Ik heb persoonlijk verschillende keren een positief PCP-resultaat gezien, en kwam er vervolgens achter dat de patiënt verkoudheidsmedicatie had gebruikt. Een dag of twee later (soms langer) kreeg ik de bevestigende resultaten die aangaven dat de test eigenlijk negatief was voor PCP.

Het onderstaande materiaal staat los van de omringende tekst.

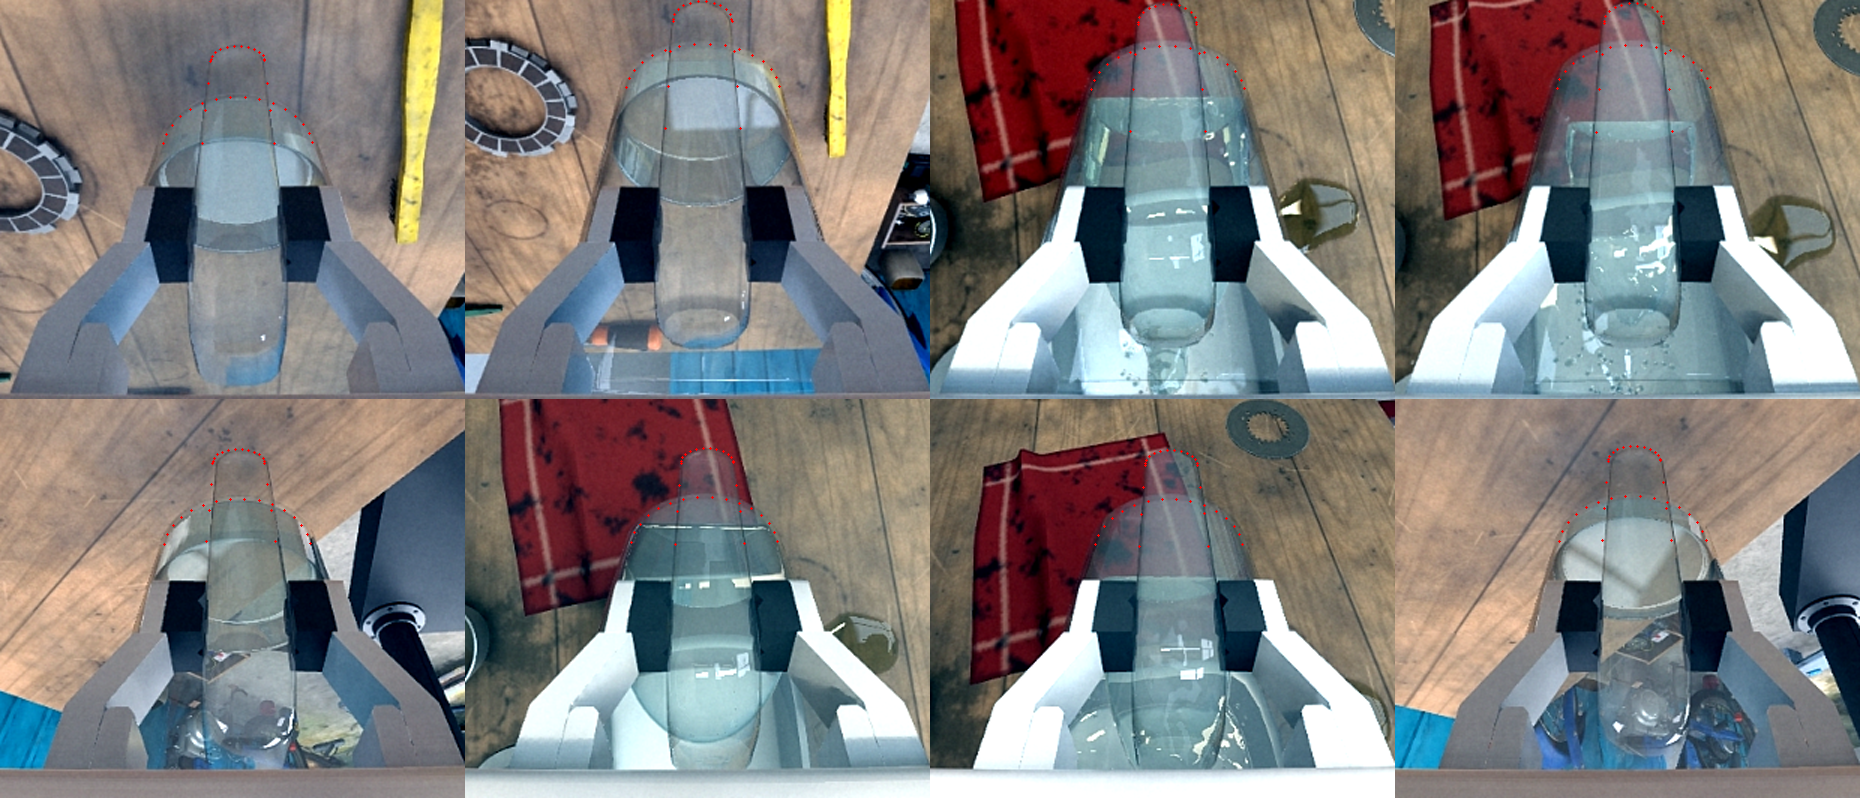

Het nut van het hebben van een presumptieve test zonder snelle bevestigende tests beschikbaar te hebben, is vrij twijfelachtig omdat een positieve uitslag alleen maar verwarring kan scheppen. Een medische test op de spoedeisende hulp kan leiden tot slechte medische besluitvorming. Een forensische test kan ertoe leiden dat iemand in hechtenis wordt gehouden, in afwachting van een bevestigingstest, of in sommige rechtsgebieden kan zelfs een aanklacht worden ingediend op basis van een vermoedelijke uitslag.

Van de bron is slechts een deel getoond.